Global stock markets plummeted following US President Donald Trump’s confirmation that tariffs on imports from Canada and Mexico would be implemented, raising fears of a trade war. The 25% tariffs, effective Tuesday, are linked to border issues and the fentanyl crisis. Trump also announced an increase in tariffs on Chinese imports to 20%. The Dow fell by 649 points, while markets in Asia and Australia also declined. Canada and Mexico’s officials indicated potential retaliatory measures, and economists warned of severe impacts on North American supply chains and consumer prices, potentially impacting the global economy.
New Delhi:

Global stock markets experienced a sharp decline following remarks from US President Donald Trump, who confirmed that tariffs on imports from Mexico and Canada would proceed as scheduled. Trump’s declarations on Monday heightened concerns about a potential trade war in North America, causing turmoil in financial markets. US stocks plummeted significantly during late afternoon trading, and both the Mexican peso and Canadian dollar also saw declines.

The President announced that a 25 percent tariff on imports from Canada and Mexico would be implemented starting Tuesday after a 30-day pause linked to illegal border crossings and the influx of fentanyl into the US comes to an end. He also reiterated his intention to raise tariffs on all Chinese imports to 20 percent, up from the previous 10 percent, in response to Beijing’s failure to stop fentanyl shipments to the United States.

What Trump Said?

“They’re going to have to have a tariff.

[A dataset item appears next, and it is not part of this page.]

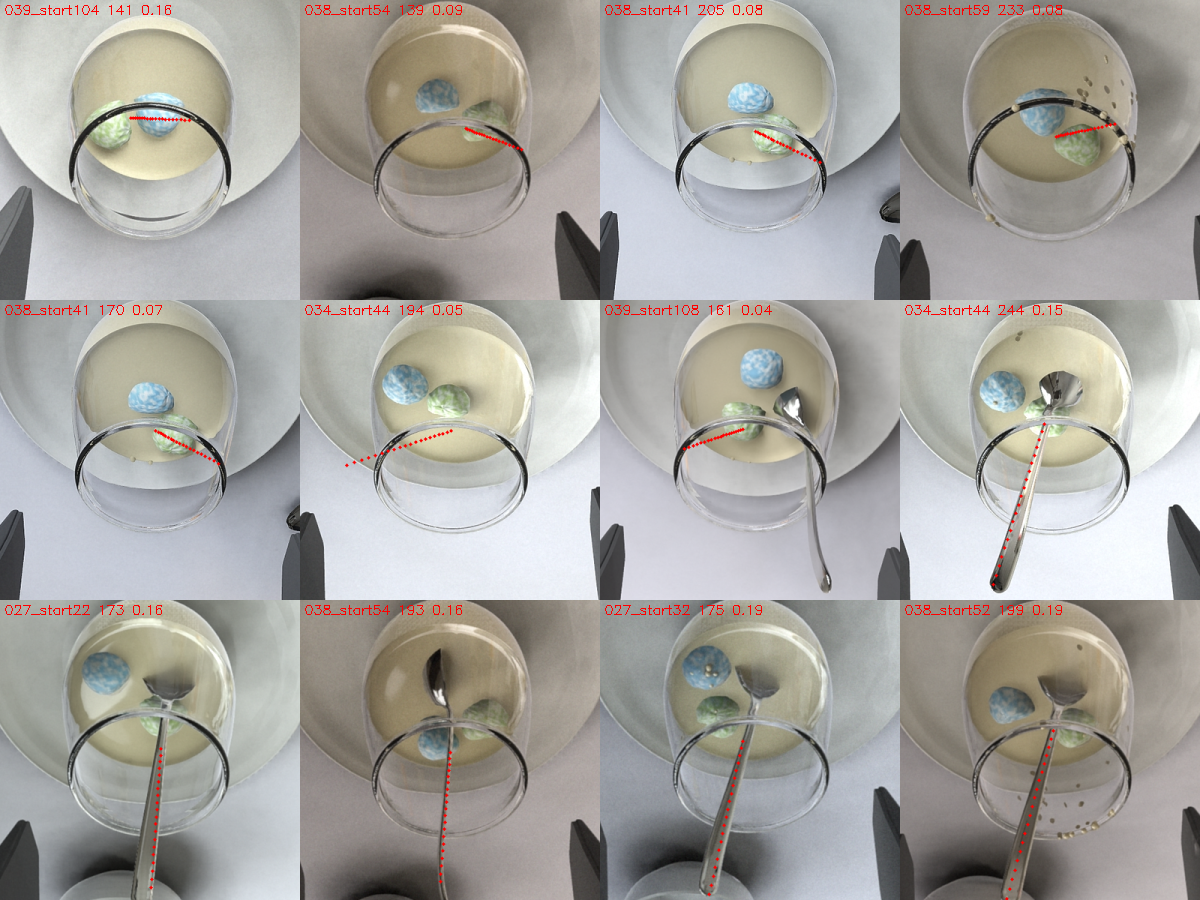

So what they have to do is build their car plants, frankly, and other things in the United States, in which case they have no tariffs,” Trump stated at the White House.

He added that there was “no room left” for any deal that would prevent the tariffs by controlling fentanyl flows into the United States.

Regarding the increase in tariffs on all Chinese imports, the President noted that Beijing “has not taken adequate steps to alleviate the illicit drug crisis.”

The tariffs are set to be enforced at 12:01 a.m. EST (0501 GMT) on Tuesday, as confirmed by the Trump administration in Federal Register notices. At that time, the US Customs and Border Protection agency will begin imposing a 25 percent tariff on goods from Canada and Mexico, along with a 10 percent duty on Canadian energy.

Trump has consistently asserted that tariffs are a valuable mechanism for addressing trade imbalances and supporting US manufacturing, dismissing worries that these actions may harm the US economy. This is particularly relevant in North America, where businesses have benefited from years of free trade.

CEOs and economists warn that Trump’s tariffs on Canada and Mexico, which cover over $900 billion in annual US imports, will significantly disrupt the highly integrated North American economy.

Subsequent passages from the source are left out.